Researchers from the J. Craig Venter Institute (JCVI) have won a five-year, up-to-$25 million grant from NIH’s National Institute of Allergy and Infectious Diseases (NIAID) to establish and operate a Genome Center for Infectious Diseases (GCID).

Co- principal investigators Karen Nelson, Ph.D., JCVI’s president and William Nierman, Ph.D., a professor with the institute’s Infectious Disease Group, will lead the research, which is expected to involve more than 50 collaborators at some 40 research organizations worldwide.

The JCVI-led team will apply next-generation DNA sequencing technologies, as well as new bioinformatics and computing capabilities, with the intent of enhancing understanding of pathogen biology, virulence, drug resistance, immune evasion, and host microbiome biological interactions.

JCVI received funding in past years toward a NIAID Microbial Sequencing Center and a Genomic Sequencing Center for Infectious Diseases. GCID will build on that past work while striving to:

  • Enhance understanding of pathogen drug resistance and identify approaches to manage human infections by drug resistant organisms.
  • Gain new insight into microbial diversity and evolution of pathogen populations and how these impact human infectious diseases.
  • Identify mechanisms and consequences of pathogen modulation of host response to infection, and understand how the pathogen interacts with host immune system and the host microbiome.
  • Characterize the genomic variation in and virulence of infectious diseases.
  • Explore human immunity to malaria and influenza.

The grant for funding GCID is officially titled: The J. Craig Venter Institute Genome Center for Infectious Diseases, award number U19AI110819.

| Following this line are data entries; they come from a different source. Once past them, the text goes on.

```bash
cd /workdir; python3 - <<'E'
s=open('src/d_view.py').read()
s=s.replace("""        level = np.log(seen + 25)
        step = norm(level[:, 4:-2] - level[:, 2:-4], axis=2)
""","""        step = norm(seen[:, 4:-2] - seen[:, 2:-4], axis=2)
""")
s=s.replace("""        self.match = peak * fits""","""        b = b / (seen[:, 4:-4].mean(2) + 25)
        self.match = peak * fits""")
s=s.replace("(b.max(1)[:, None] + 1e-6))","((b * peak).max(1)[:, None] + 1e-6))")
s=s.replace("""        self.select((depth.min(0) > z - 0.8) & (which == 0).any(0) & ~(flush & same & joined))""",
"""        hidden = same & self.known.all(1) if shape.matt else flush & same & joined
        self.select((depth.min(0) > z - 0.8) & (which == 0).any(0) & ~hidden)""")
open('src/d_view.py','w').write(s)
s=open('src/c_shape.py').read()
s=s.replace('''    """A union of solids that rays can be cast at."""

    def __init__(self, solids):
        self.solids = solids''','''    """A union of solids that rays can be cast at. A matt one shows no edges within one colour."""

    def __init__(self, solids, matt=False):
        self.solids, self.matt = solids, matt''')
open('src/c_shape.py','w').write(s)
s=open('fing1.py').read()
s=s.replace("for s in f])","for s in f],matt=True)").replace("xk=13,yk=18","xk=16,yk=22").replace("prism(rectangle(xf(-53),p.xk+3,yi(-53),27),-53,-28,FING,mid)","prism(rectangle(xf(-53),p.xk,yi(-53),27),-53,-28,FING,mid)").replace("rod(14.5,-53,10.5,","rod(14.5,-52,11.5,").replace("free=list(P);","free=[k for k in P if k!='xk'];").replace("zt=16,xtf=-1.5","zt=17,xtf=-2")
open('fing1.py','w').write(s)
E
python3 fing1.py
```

GCID will be divided into research projects, each focused on viruses, bacteria and parasites. Other JCVI researchers working on GCID include Mark Adams, Ph.D., scientific director; Granger Sutton, Ph.D., professor, informatics; and Suman Das, Ph.D., assistant professor of JCVI’s Infectious Disease Group.

“We are very pleased to be the recipients of this major grant from NIAID and look forward to enabling a more in-depth understanding of pathogen biology and potentially aiding in better treatments and preventative measures against infectious disease,” Dr. Venter said yesterday in a statement.